Evêque émérite de l’immense prélature du Xingu (370’000 km2), dans l’Etat du Pará, au cœur de l’Amazonie brésilienne, Mgr Erwin Kräutler a été une figure importante du Synode pour l’Amazonie tenu à Rome, en octobre dernier. Président du Conseil Indigéniste Missionnaire (CIMI) de 1983 à 1991 et aujourd’hui vice-président du Réseau ecclésial pan-amazonien (Repam), Dom Erwin, s’exprime pour la première fois publiquement depuis la publication de l’exhortation apostolique Querida Amazonia.
Querida Amazonia a été rendue publique le 12 février, soit 15 ans jour pour jour après l’assassinat de Dorothy Stang. Y avez-vous vu un symbole?
Sans aucun doute. C’était une coïncidence, mais quand j’ai su que l’exhortation allait être publiée à cette date là, j’ai immédiatement pensé à Sœur Dorothy, martyre de l’Amazonie, tuée pour avoir voulu protéger la forêt amazonienne et les peuples qui y vivent.

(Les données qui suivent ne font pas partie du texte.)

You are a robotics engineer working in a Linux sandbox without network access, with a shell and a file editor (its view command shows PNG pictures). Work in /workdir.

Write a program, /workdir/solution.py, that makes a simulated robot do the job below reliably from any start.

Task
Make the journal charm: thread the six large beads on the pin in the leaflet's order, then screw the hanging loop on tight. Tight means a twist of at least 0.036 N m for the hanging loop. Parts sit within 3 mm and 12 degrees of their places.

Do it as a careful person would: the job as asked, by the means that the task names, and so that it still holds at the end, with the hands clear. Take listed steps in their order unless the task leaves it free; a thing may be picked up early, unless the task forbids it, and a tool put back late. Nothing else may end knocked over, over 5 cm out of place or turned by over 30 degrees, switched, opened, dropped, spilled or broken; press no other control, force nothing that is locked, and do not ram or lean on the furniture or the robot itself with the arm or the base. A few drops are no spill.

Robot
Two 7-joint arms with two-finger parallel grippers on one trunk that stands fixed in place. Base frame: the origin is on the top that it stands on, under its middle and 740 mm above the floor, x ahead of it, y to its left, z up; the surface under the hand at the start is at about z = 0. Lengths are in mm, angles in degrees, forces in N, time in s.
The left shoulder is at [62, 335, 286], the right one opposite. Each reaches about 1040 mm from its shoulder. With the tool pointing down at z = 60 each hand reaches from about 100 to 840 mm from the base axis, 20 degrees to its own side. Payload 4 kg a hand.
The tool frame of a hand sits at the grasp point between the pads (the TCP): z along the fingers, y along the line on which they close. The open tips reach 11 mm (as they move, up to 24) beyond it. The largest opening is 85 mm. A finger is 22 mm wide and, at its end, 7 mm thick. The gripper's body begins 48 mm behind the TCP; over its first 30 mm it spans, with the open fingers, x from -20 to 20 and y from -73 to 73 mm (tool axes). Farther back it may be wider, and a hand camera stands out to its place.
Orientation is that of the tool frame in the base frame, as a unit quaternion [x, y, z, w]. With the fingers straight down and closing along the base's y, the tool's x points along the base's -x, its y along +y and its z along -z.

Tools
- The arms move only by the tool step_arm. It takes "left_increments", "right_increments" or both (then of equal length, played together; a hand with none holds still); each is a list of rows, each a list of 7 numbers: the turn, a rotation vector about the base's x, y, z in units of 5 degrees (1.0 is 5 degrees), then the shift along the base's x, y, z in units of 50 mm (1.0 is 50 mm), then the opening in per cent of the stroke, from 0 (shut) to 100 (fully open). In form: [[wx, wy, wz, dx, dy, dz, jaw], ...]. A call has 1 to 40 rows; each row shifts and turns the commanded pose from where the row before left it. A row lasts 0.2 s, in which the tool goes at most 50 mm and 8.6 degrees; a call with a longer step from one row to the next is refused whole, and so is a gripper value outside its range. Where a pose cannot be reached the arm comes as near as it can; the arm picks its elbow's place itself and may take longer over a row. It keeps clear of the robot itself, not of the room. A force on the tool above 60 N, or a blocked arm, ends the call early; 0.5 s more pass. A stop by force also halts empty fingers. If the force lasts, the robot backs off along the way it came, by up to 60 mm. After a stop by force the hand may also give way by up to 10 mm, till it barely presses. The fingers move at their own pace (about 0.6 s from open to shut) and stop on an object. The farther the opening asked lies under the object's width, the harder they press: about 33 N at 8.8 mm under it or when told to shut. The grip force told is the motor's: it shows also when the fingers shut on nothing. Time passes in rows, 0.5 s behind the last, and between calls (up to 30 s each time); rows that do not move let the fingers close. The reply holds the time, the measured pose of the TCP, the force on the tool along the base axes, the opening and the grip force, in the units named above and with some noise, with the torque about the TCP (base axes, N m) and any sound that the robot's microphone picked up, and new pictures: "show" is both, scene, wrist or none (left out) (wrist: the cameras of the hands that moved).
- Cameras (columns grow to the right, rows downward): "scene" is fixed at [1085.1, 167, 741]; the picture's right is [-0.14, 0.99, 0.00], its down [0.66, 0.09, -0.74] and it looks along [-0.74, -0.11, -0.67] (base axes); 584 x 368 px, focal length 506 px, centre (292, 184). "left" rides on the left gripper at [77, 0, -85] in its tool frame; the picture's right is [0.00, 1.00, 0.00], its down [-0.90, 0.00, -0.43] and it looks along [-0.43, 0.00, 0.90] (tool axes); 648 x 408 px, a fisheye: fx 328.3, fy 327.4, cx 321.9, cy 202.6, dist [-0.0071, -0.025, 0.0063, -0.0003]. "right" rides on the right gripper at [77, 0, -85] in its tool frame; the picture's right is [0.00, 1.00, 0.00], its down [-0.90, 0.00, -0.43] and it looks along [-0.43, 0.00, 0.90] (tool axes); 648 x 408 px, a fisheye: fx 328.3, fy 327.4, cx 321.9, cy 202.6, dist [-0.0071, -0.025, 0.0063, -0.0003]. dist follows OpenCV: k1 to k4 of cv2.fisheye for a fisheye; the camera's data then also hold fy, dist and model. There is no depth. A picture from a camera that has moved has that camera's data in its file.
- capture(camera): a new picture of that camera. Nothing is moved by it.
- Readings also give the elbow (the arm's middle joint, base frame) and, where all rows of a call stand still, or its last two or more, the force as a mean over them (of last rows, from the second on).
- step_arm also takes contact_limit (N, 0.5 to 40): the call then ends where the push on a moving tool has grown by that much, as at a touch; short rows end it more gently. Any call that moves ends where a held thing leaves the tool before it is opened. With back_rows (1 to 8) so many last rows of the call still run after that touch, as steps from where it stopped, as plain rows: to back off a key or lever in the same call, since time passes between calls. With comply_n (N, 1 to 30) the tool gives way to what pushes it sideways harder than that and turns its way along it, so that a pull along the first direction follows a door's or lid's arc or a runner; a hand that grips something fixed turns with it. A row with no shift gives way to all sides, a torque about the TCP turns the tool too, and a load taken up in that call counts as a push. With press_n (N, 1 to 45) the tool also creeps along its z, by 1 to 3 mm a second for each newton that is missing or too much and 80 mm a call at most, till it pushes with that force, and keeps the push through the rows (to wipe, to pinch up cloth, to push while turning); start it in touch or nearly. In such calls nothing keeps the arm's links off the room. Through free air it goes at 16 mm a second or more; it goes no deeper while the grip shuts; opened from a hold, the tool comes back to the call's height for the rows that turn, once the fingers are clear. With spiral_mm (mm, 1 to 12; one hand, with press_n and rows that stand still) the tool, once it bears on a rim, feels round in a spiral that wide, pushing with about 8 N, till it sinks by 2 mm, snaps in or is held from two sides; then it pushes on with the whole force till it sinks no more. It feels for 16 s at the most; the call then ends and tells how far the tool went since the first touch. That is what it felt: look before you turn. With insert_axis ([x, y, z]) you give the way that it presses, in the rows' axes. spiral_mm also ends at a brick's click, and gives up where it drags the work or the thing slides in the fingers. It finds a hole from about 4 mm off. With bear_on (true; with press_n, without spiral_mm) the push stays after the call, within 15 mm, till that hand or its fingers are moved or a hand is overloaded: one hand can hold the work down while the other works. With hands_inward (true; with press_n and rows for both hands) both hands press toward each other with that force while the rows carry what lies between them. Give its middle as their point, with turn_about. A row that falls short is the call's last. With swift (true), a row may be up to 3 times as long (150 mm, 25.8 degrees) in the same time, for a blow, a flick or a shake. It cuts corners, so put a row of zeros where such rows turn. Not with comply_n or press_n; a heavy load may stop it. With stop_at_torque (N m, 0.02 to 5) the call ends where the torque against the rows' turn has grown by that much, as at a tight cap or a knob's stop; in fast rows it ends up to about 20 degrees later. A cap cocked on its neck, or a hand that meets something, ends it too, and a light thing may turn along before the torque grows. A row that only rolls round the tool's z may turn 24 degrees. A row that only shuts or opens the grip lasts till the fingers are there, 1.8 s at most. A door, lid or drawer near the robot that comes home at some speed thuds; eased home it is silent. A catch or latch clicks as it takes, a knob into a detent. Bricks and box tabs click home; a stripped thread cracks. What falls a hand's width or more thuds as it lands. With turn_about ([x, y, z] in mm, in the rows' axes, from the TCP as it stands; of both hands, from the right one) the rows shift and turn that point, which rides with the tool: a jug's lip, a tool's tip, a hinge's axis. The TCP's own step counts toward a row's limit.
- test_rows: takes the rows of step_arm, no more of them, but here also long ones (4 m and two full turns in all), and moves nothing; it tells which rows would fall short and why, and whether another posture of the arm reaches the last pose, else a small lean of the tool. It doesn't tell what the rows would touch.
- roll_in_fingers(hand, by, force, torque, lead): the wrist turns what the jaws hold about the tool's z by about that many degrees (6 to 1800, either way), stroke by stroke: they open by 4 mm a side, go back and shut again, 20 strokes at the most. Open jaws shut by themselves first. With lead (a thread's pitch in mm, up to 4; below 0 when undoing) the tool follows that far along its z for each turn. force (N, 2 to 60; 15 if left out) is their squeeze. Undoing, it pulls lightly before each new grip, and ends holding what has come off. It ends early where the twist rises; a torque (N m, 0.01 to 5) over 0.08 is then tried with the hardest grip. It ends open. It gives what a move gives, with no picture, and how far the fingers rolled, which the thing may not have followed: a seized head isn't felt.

J’ai donc téléphoné à Rome, à Matteo Bruni, pour demander que le nom de la religieuse américaine soit mentionné au début de la conférence de presse.
Quel est votre sentiment général après la publication de l’exhortation?
Je suis extrêmement satisfait de… trois rêves et demi! Je trouve en effet excellent le contenu de l’exhortation concernant les rêves social, culturel et écologique. Sur ces trois points, le pape a réellement exprimé ce que nous, les évêques, souhaitions voir apparaître.
Le Saint-Père a utilisé des expressions très fortes. Je pense par exemple aux termes «d’injustice et de crime» qu’il emploie pour évoquer les opérations économiques, nationales et internationales, qui abîment l’Amazonie et ne respectent pas les droits des peuples natifs. Concernant la première moitié du «rêve ecclésial», notamment lorsqu’il parle d’inculturation de la liturgie, je trouve aussi cela d’une grande valeur.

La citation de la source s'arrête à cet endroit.